Xue Yujia, Davison Ian G, Boas David A, Tian Lei
Department of Electrical and Computer Engineering, Boston University, MA 02215, USA.
Department of Biology, Boston University, MA 02215, USA.
Sci Adv. 2020 Oct 21;6(43). doi: 10.1126/sciadv.abb7508. Print 2020 Oct.

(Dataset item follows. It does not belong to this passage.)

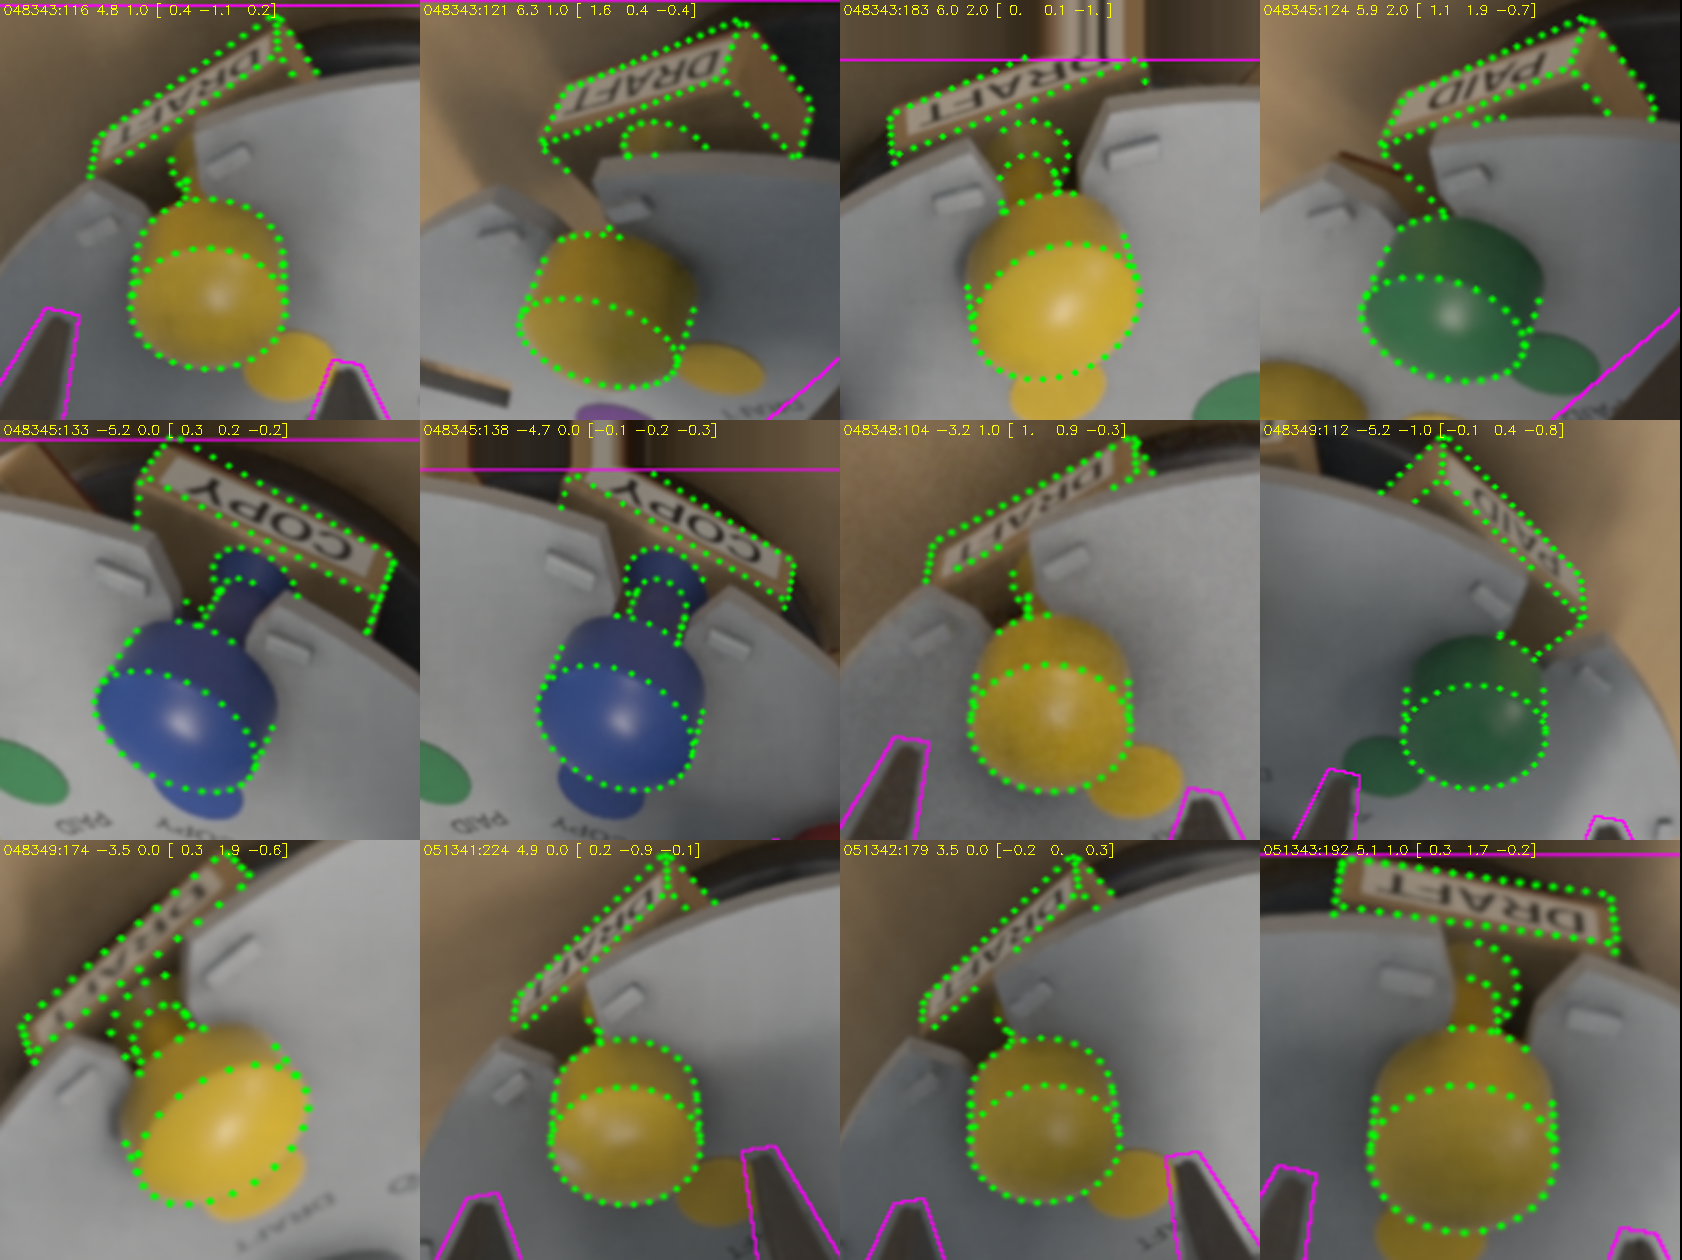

Fluorescence microscopes are indispensable to biology and neuroscience. The need for recording in freely behaving animals has further driven the development in miniaturized microscopes (miniscopes). However, conventional microscopes/miniscopes are inherently constrained by their limited space-bandwidth product, shallow depth of field (DOF), and inability to resolve three-dimensional (3D) distributed emitters. Here, we present a Computational Miniature Mesoscope (CM) that overcomes these bottlenecks and enables single-shot 3D imaging across an 8 mm by 7 mm field of view and 2.5-mm DOF, achieving 7-μm lateral resolution and better than 200-μm axial resolution. The CM features a compact lightweight design that integrates a microlens array for imaging and a light-emitting diode array for excitation. Its expanded imaging capability is enabled by computational imaging that augments the optics by algorithms. We experimentally validate the mesoscopic imaging capability on 3D fluorescent samples. We further quantify the effects of scattering and background fluorescence on phantom experiments.
荧光显微镜对于生物学和神经科学来说不可或缺。在自由活动的动物中进行记录的需求进一步推动了小型显微镜(微型显微镜)的发展。然而,传统显微镜/微型显微镜固有地受到其有限的空间带宽积、浅景深(DOF)以及无法分辨三维(3D)分布的发光体的限制。在此,我们展示了一种计算微型介观显微镜(CM),它克服了这些瓶颈,能够在8毫米×7毫米的视场和2.5毫米的景深范围内进行单次3D成像,实现7微米的横向分辨率和优于200微米的轴向分辨率。CM具有紧凑轻便的设计,集成了用于成像的微透镜阵列和用于激发的发光二极管阵列。其扩展的成像能力是通过计算成像实现的,该成像通过算法增强了光学性能。我们通过实验验证了对3D荧光样本的介观成像能力。我们还在模型实验中进一步量化了散射和背景荧光的影响。